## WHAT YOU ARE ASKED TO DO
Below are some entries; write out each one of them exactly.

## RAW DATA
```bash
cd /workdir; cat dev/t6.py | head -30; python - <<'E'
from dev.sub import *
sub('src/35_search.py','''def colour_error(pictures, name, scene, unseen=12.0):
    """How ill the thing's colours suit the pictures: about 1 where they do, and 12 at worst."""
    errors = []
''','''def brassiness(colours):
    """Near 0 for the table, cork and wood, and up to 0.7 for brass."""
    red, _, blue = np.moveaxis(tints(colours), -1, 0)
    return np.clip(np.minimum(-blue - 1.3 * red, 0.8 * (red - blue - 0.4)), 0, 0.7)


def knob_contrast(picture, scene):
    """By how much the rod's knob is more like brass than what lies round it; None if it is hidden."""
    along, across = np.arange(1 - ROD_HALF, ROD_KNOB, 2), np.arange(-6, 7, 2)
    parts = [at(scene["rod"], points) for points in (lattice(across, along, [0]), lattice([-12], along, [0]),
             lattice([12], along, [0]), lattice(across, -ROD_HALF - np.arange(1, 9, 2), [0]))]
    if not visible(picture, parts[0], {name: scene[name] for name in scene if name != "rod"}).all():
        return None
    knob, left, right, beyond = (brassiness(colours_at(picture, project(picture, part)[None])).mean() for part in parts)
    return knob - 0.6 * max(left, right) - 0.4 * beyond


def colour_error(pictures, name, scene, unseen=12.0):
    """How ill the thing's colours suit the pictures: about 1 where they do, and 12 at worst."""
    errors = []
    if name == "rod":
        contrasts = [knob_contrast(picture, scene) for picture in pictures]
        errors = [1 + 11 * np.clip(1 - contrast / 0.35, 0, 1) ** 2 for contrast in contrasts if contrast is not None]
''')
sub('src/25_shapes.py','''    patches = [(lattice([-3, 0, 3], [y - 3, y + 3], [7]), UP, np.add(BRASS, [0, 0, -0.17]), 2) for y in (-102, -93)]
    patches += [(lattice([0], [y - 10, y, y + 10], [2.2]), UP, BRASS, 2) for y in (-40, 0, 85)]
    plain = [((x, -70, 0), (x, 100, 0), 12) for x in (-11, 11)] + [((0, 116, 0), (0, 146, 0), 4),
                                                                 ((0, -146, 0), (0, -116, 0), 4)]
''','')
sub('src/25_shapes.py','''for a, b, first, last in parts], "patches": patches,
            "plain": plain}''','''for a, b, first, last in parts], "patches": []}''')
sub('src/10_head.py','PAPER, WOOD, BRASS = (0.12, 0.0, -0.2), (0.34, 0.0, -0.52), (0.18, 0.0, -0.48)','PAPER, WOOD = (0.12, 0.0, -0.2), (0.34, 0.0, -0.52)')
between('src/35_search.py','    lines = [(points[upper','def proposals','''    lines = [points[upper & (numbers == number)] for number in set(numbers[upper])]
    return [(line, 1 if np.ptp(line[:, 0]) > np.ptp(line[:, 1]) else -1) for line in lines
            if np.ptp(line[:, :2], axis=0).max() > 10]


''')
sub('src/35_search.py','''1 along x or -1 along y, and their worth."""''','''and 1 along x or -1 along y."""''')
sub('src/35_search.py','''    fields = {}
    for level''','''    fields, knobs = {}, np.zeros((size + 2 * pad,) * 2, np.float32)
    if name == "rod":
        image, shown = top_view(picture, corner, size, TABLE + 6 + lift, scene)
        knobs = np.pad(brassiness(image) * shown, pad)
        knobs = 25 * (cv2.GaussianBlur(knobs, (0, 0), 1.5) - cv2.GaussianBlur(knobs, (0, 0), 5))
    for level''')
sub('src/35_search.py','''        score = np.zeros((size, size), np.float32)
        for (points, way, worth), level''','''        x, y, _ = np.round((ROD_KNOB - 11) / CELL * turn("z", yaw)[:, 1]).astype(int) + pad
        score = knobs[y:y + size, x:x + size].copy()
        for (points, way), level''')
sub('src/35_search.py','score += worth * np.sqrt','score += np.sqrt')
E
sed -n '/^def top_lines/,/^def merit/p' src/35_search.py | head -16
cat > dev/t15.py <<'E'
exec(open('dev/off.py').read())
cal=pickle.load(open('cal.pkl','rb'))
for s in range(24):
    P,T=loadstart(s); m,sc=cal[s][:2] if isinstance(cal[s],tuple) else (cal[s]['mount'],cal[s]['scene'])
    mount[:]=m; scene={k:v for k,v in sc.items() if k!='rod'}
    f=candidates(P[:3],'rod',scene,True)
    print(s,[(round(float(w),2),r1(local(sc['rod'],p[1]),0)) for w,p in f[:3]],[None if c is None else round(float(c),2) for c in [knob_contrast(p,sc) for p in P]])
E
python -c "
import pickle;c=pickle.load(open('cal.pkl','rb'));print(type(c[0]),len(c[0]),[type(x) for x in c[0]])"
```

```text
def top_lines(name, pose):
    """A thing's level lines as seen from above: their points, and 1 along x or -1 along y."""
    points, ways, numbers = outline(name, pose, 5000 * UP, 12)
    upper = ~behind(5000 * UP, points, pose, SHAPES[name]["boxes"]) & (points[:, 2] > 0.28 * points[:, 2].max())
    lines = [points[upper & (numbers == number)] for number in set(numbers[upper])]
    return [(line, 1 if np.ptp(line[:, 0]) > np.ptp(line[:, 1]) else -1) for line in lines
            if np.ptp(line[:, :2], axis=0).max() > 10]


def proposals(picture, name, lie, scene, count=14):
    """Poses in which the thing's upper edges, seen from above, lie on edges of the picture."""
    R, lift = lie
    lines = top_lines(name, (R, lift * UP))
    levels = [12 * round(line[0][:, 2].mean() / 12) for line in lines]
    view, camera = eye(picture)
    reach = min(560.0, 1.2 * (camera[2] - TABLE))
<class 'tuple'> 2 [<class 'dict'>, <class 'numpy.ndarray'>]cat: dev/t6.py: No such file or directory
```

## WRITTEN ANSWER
```bash
cd /workdir; cat dev/t6.py | head -30; python - <<'E'
from dev.sub import *
sub('src/35_search.py','''def colour_error(pictures, name, scene, unseen=12.0):
    """How ill the thing's colours suit the pictures: about 1 where they do, and 12 at worst."""
    errors = []
''','''def brassiness(colours):
    """Near 0 for the table, cork and wood, and up to 0.7 for brass."""
    red, _, blue = np.moveaxis(tints(colours), -1, 0)
    return np.clip(np.minimum(-blue - 1.3 * red, 0.8 * (red - blue - 0.4)), 0, 0.7)


def knob_contrast(picture, scene):
    """By how much the rod's knob is more like brass than what lies round it; None if it is hidden."""
    along, across = np.arange(1 - ROD_HALF, ROD_KNOB, 2), np.arange(-6, 7, 2)
    parts = [at(scene["rod"], points) for points in (lattice(across, along, [0]), lattice([-12], along, [0]),
             lattice([12], along, [0]), lattice(across, -ROD_HALF - np.arange(1, 9, 2), [0]))]
    if not visible(picture, parts[0], {name: scene[name] for name in scene if name != "rod"}).all():
        return None
    knob, left, right, beyond = (brassiness(colours_at(picture, project(picture, part)[None])).mean() for part in parts)
    return knob - 0.6 * max(left, right) - 0.4 * beyond


def colour_error(pictures, name, scene, unseen=12.0):
    """How ill the thing's colours suit the pictures: about 1 where they do, and 12 at worst."""
    errors = []
    if name == "rod":
        contrasts = [knob_contrast(picture, scene) for picture in pictures]
        errors = [1 + 11 * np.clip(1 - contrast / 0.35, 0, 1) ** 2 for contrast in contrasts if contrast is not None]
''')
sub('src/25_shapes.py','''    patches = [(lattice([-3, 0, 3], [y - 3, y + 3], [7]), UP, np.add(BRASS, [0, 0, -0.17]), 2) for y in (-102, -93)]
    patches += [(lattice([0], [y - 10, y, y + 10], [2.2]), UP, BRASS, 2) for y in (-40, 0, 85)]
    plain = [((x, -70, 0), (x, 100, 0), 12) for x in (-11, 11)] + [((0, 116, 0), (0, 146, 0), 4),
                                                                 ((0, -146, 0), (0, -116, 0), 4)]
''','')
sub('src/25_shapes.py','''for a, b, first, last in parts], "patches": patches,
            "plain": plain}''','''for a, b, first, last in parts], "patches": []}''')
sub('src/10_head.py','PAPER, WOOD, BRASS = (0.12, 0.0, -0.2), (0.34, 0.0, -0.52), (0.18, 0.0, -0.48)','PAPER, WOOD = (0.12, 0.0, -0.2), (0.34, 0.0, -0.52)')
between('src/35_search.py','    lines = [(points[upper','def proposals','''    lines = [points[upper & (numbers == number)] for number in set(numbers[upper])]
    return [(line, 1 if np.ptp(line[:, 0]) > np.ptp(line[:, 1]) else -1) for line in lines
            if np.ptp(line[:, :2], axis=0).max() > 10]


''')
sub('src/35_search.py','''1 along x or -1 along y, and their worth."""''','''and 1 along x or -1 along y."""''')
sub('src/35_search.py','''    fields = {}
    for level''','''    fields, knobs = {}, np.zeros((size + 2 * pad,) * 2, np.float32)
    if name == "rod":
        image, shown = top_view(picture, corner, size, TABLE + 6 + lift, scene)
        knobs = np.pad(brassiness(image) * shown, pad)
        knobs = 25 * (cv2.GaussianBlur(knobs, (0, 0), 1.5) - cv2.GaussianBlur(knobs, (0, 0), 5))
    for level''')
sub('src/35_search.py','''        score = np.zeros((size, size), np.float32)
        for (points, way, worth), level''','''        x, y, _ = np.round((ROD_KNOB - 11) / CELL * turn("z", yaw)[:, 1]).astype(int) + pad
        score = knobs[y:y + size, x:x + size].copy()
        for (points, way), level''')
sub('src/35_search.py','score += worth * np.sqrt','score += np.sqrt')
E
sed -n '/^def top_lines/,/^def merit/p' src/35_search.py | head -16
cat > dev/t15.py <<'E'
exec(open('dev/off.py').read())
cal=pickle.load(open('cal.pkl','rb'))
for s in range(24):
    P,T=loadstart(s); m,sc=cal[s][:2] if isinstance(cal[s],tuple) else (cal[s]['mount'],cal[s]['scene'])
    mount[:]=m; scene={k:v for k,v in sc.items() if k!='rod'}
    f=candidates(P[:3],'rod',scene,True)
    print(s,[(round(float(w),2),r1(local(sc['rod'],p[1]),0)) for w,p in f[:3]],[None if c is None else round(float(c),2) for c in [knob_contrast(p,sc) for p in P]])
E
python -c "
import pickle;c=pickle.load(open('cal.pkl','rb'));print(type(c[0]),len(c[0]),[type(x) for x in c[0]])"
```

```text
def top_lines(name, pose):
    """A thing's level lines as seen from above: their points, and 1 along x or -1 along y."""
    points, ways, numbers = outline(name, pose, 5000 * UP, 12)
    upper = ~behind(5000 * UP, points, pose, SHAPES[name]["boxes"]) & (points[:, 2] > 0.28 * points[:, 2].max())
    lines = [points[upper & (numbers == number)] for number in set(numbers[upper])]
    return [(line, 1 if np.ptp(line[:, 0]) > np.ptp(line[:, 1]) else -1) for line in lines
            if np.ptp(line[:, :2], axis=0).max() > 10]


def proposals(picture, name, lie, scene, count=14):
    """Poses in which the thing's upper edges, seen from above, lie on edges of the picture."""
    R, lift = lie
    lines = top_lines(name, (R, lift * UP))
    levels = [12 * round(line[0][:, 2].mean() / 12) for line in lines]
    view, camera = eye(picture)
    reach = min(560.0, 1.2 * (camera[2] - TABLE))
<class 'tuple'> 2 [<class 'dict'>, <class 'numpy.ndarray'>]cat: dev/t6.py: No such file or directory
```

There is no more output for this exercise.